Nie będzie aquaparku przy ul. Koncertowej. Powód? Nie ma chętnych inwestorów. Do wczoraj zainteresowane firmy mogły składać w Ratuszu swoje koncepcje aquaparku. Nie zgłosiła się ani jedna.
- Co będzie dalej? Albo ogłosimy nowy przetarg, albo będą inne rozwiązania.

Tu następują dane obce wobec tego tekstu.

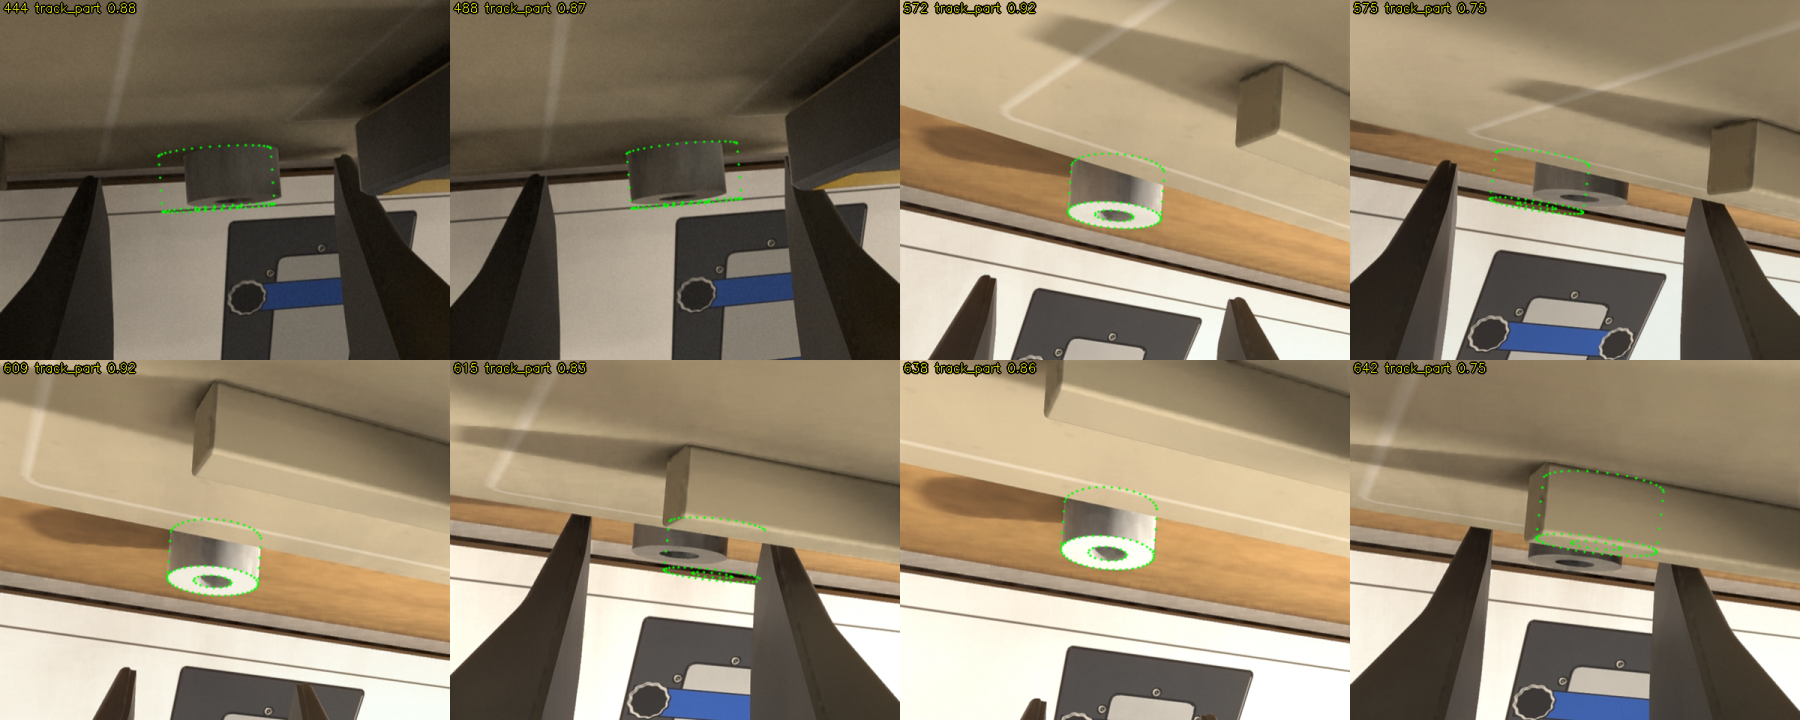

Za wcześnie jeszcze, by o tym przesądzać - mówi Andrzej Wojewódzki, dyrektor Wydziału Gospodarowania Mieniem w lubelskim Urzędzie Miasta.
Wcześniej, jeszcze przed ogłoszeniem przetargu do Ratusza zgłosiło się dziewięć firm zainteresowanych inwestycją na Czechowie. - Wysłaliśmy do nich informacje o przetargu, ogłoszenia zamieściliśmy też w ogólnopolskiej prasie i na różnych stronach internetowych - informuje Wojewódzki.
Ostatecznie żadna z firm nie uznała, by taka inwestycja jej się opłaciła. Na czym zarabiać miał nabywca ziemi? Na handlu, bo miasto dopuszczało, by obok parku wodnego stanęły obiekty handlowe. Ale z blisko 82 tys. mkw., prawie 14 tys. mkw. gruntu nabywca musiałby przeznaczyć pod aquapark.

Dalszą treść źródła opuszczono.